Hospitalized July 1, the man always quick with a grin and a quiet helping hand lost the final battle of his life. Herman Cain, 2012 Republican presidential candidate, Tea Party activist, and successful businessman, has died at 74 from complications of COVID-19.
Staffers reeled from the news and Dan Calabrese, Mr. Cain’s longtime friend and editor, offered the world his condolences:
“I’m sorry I had to bring you bad news this morning. But the good news is that we had a man so good, so solid, so full of love and faith . . . that his death hits us this hard. Thank God for a man like that.”
No stranger to adversity, Cain was born into poverty on December 13, 1945, in Memphis, TN. His father worked three jobs to become a homeowner and to ensure his children had an education. Recounting his childhood, Cain said, “we were poor but happy.” He also spoke highly of the values his mother, a domestic worker, would impart: “Success was not a function of what you start out with materially, but what you start out with spiritually.”
Herman Cain exceeded his parents’ dreams.
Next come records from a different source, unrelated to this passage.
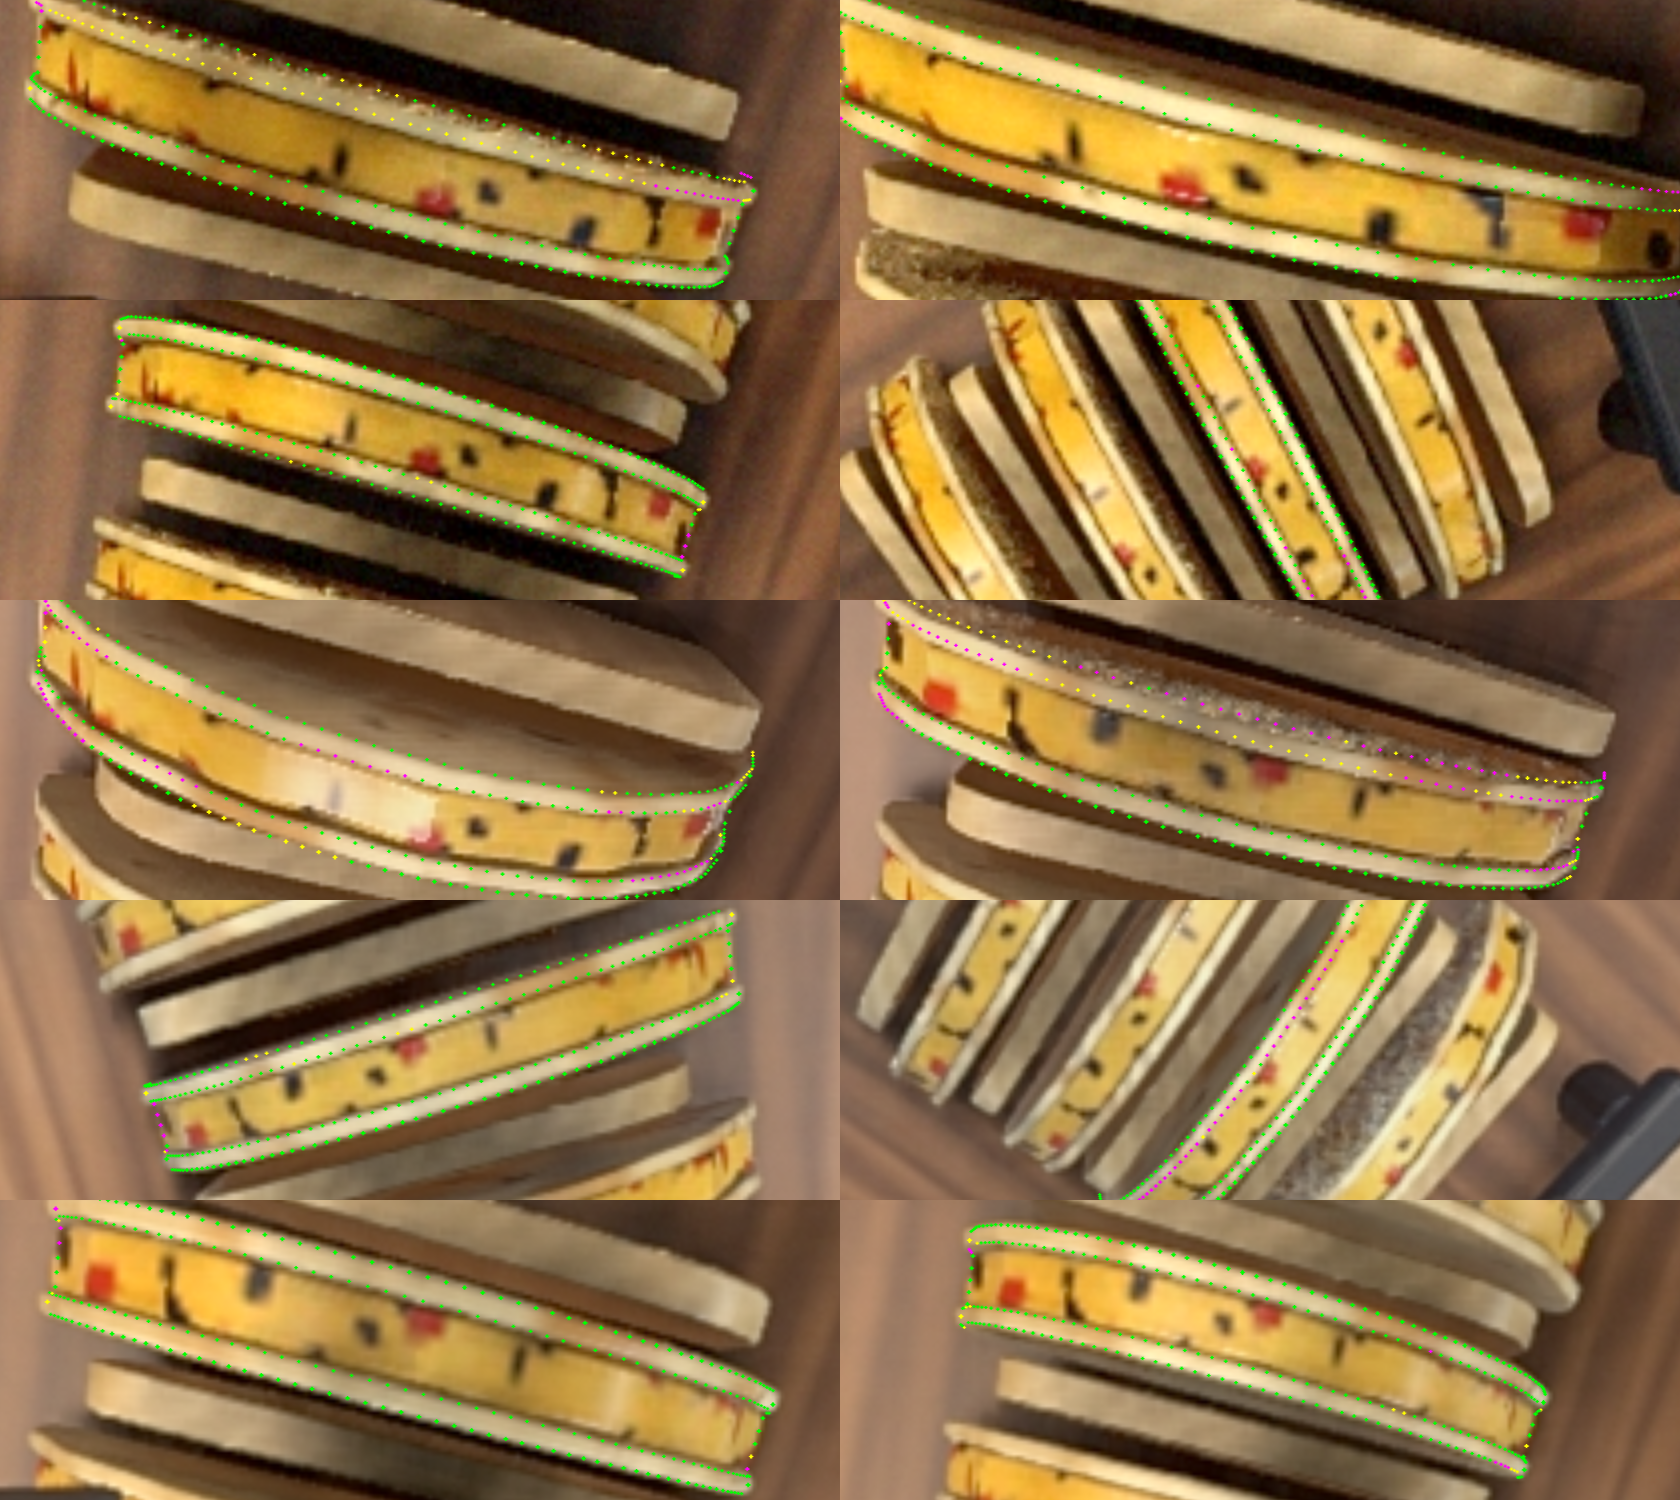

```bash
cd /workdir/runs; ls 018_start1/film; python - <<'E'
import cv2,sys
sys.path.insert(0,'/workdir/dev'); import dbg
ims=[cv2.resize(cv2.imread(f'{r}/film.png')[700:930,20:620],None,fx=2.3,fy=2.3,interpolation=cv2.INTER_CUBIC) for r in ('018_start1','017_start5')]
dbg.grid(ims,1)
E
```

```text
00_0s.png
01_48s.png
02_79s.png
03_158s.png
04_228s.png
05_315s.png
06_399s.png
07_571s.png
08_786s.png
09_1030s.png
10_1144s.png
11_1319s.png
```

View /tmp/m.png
He graduated from Morehouse College and then earned a Master of Science degree from the prestigious Purdue University while working full time for the Department of the Navy.
He climbed the corporate ladder to rise to positions of prominence at Pillsbury, Burger King, and finally as CEO of Godfather’s Pizza. His business acumen would eventually propel him to going toe-to-toe with President Bill Clinton – and only one man flinched. During a town hall in Kansas City, MO, to promote the massive health care reform drafted by Hillary, Cain asked Clinton what to say to the workers who would soon be out of a job because of the costly “employer mandate” that small businesses could not manage. In classic Bill Clinton style, the president drawled a grinning response as he attempted to kick the can down the road. Cain persisted and silenced the man: “Quite honestly, your calculation is inaccurate. In the competitive marketplace, it simply doesn’t work that way.”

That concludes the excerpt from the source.